Sunday, September 14, 2014

RESTfull web services with Spring Boot and Jersey

Please bare with me and excuse me if there are any mistakes in following tutorial, it is my firstborn :)

In this tutorial I will show how to create a new Java project from scratch and integrate Spring Boot and Jersey using maven into it.
Jersey RESTful Web Services framework is open source, production quality, framework for developing RESTful Web Services in Java that provides support for JAX-RS APIs and serves as a JAX-RS (JSR 311 & JSR 339) Reference Implementation.

Also this project will be used in further tutorials where I will discuss and explain various technologies which can be used across single application. 

Completed project can be found on github.


Technologies:

  1. Java 8
  2. InteliJ
  3. Maven 3
  4. Spring Boot 1.1.6.RELEASE
  5. Jersey 2.7

Create empty project with all necessary dependencies

Following screens will show how to create empty project with maven module. By adding maven module into empty project, well known pom.xml will be generated among with project structure.
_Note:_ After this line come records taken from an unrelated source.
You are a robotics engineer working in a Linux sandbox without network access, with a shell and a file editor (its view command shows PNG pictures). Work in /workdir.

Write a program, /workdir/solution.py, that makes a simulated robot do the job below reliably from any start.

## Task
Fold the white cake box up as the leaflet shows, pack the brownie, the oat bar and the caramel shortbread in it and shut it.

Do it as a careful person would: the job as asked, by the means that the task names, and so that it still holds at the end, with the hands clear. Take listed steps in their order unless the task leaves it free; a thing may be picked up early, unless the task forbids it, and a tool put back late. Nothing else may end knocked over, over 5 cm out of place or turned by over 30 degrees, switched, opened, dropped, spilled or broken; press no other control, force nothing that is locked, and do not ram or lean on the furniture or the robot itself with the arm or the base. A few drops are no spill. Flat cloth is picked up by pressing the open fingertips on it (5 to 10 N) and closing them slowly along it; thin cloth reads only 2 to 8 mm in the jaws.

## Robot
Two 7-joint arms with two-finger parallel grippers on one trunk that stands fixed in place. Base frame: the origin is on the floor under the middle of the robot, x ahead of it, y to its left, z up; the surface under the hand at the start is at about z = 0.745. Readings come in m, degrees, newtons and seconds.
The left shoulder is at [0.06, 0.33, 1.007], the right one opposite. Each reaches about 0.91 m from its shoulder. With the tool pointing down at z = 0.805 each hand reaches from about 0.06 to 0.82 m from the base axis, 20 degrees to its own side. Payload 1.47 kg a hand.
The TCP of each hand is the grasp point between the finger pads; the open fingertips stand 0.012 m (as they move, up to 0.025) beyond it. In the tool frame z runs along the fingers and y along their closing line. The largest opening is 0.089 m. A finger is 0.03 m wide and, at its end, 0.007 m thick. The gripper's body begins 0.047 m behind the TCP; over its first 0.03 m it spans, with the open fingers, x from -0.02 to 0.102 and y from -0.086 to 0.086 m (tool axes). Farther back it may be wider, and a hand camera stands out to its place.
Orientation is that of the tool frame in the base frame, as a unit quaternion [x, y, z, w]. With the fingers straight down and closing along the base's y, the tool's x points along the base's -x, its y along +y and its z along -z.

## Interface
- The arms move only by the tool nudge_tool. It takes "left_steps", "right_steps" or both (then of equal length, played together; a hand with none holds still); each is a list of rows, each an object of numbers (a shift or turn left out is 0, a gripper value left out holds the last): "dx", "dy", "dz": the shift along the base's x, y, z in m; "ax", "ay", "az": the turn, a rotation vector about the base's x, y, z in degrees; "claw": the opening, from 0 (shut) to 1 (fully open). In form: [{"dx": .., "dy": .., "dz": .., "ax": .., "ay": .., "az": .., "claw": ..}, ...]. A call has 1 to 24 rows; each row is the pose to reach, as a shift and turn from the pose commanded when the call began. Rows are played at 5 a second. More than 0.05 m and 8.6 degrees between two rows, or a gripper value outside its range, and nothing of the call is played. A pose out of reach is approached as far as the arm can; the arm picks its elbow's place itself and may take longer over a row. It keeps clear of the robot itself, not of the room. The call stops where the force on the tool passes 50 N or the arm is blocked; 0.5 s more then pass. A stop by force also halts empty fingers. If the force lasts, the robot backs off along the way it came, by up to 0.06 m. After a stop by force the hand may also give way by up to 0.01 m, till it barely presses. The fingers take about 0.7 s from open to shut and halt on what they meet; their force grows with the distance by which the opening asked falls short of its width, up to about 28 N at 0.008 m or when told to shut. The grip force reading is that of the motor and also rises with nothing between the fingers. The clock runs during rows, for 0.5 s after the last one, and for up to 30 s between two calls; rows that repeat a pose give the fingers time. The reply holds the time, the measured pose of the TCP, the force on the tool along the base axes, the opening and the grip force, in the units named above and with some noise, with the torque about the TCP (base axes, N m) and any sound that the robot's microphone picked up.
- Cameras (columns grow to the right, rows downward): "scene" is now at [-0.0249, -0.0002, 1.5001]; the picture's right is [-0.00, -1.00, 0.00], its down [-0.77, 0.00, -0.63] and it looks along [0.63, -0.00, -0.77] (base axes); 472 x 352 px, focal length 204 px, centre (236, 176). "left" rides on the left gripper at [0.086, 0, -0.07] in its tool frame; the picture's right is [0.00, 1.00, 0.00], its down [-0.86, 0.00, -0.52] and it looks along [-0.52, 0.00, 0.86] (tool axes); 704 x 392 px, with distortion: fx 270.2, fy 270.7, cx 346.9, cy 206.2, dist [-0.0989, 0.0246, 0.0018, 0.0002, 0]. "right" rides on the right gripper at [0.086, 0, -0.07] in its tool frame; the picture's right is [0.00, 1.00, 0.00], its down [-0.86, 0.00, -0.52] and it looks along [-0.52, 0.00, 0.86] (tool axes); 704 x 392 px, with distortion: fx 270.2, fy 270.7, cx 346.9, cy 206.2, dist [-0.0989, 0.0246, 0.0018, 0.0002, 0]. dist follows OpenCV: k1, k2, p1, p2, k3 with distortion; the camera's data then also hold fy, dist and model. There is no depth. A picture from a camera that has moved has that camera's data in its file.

After creating new maven project, pom.xml file should look like :
<project xmlns:xsi="http://www.w3.org/2001/XMLSchema-instance" xmlns="http://maven.apache.org/POM/4.0.0" xsi:schemalocation="http://maven.apache.org/POM/4.0.0 http://maven.apache.org/xsd/maven-4.0.0.xsd">
    <modelversion>4.0.0</modelversion>

    <groupid>com.discount</groupid>
    <artifactid>discount-rest-services</artifactid>
    <version>1.0-SNAPSHOT</version>
</project>

Now Spring and Jersey needs to be added, but also we need to integrate JSON framework into Jersey which will do JSON-to-Java binding and in this case I will use Jackson

pom.xml
<project xmlns:xsi="http://www.w3.org/2001/XMLSchema-instance" xmlns="http://maven.apache.org/POM/4.0.0" xsi:schemalocation="http://maven.apache.org/POM/4.0.0 http://maven.apache.org/xsd/maven-4.0.0.xsd">
    <modelversion>4.0.0</modelversion>

    <groupid>com.discount</groupid>
    <artifactid>discount-rest-service</artifactid>
    <version>0.1.0</version>

    <parent>
        <groupid>org.springframework.boot</groupid>
        <artifactid>spring-boot-starter-parent</artifactid>
        <version>1.1.6.RELEASE</version>
    </parent>

    <dependencies>
        <!-- Spring -->
        <dependency>
            <groupid>org.springframework.boot</groupid>
            <artifactid>spring-boot-starter-web</artifactid>
            <version>1.1.6.RELEASE</version>
        </dependency>

        <!-- End Spring -->

        <!-- Jackson -->
        <dependency>
            <groupid>com.fasterxml.jackson.jaxrs</groupid>
            <artifactid>jackson-jaxrs-json-provider</artifactid>
            <version>2.4.2</version>
        </dependency>
        <!-- End Jackson -->

        <!-- Jersey -->
        <dependency>
            <groupid>org.glassfish.jersey.containers</groupid>
            <artifactid>jersey-container-servlet</artifactid>
            <version>2.7</version>
        </dependency>
        <!-- End Jersey -->
    </dependencies>

    <properties>
        <start-class>com.discount.Application</start-class>
    </properties>

    <build>
        <plugins>
            <plugin>
                <groupid>org.springframework.boot</groupid>
                <artifactid>spring-boot-maven-plugin</artifactid>
            </plugin>
        </plugins>
    </build>
</project>
After that run the following command under the project location path: 

mvn clean package

If you look in the target directory you should see discount-rest-services-1.0-SNAPSHOT.jar.  spring-boot-maven-plugin plugin is responsible for creating this executable jar file, which allows us to run the application in production.  Executable jars (sometimes called “fat jars”) are archives containing your compiled classes along with all of the jar dependencies that your code needs to run. 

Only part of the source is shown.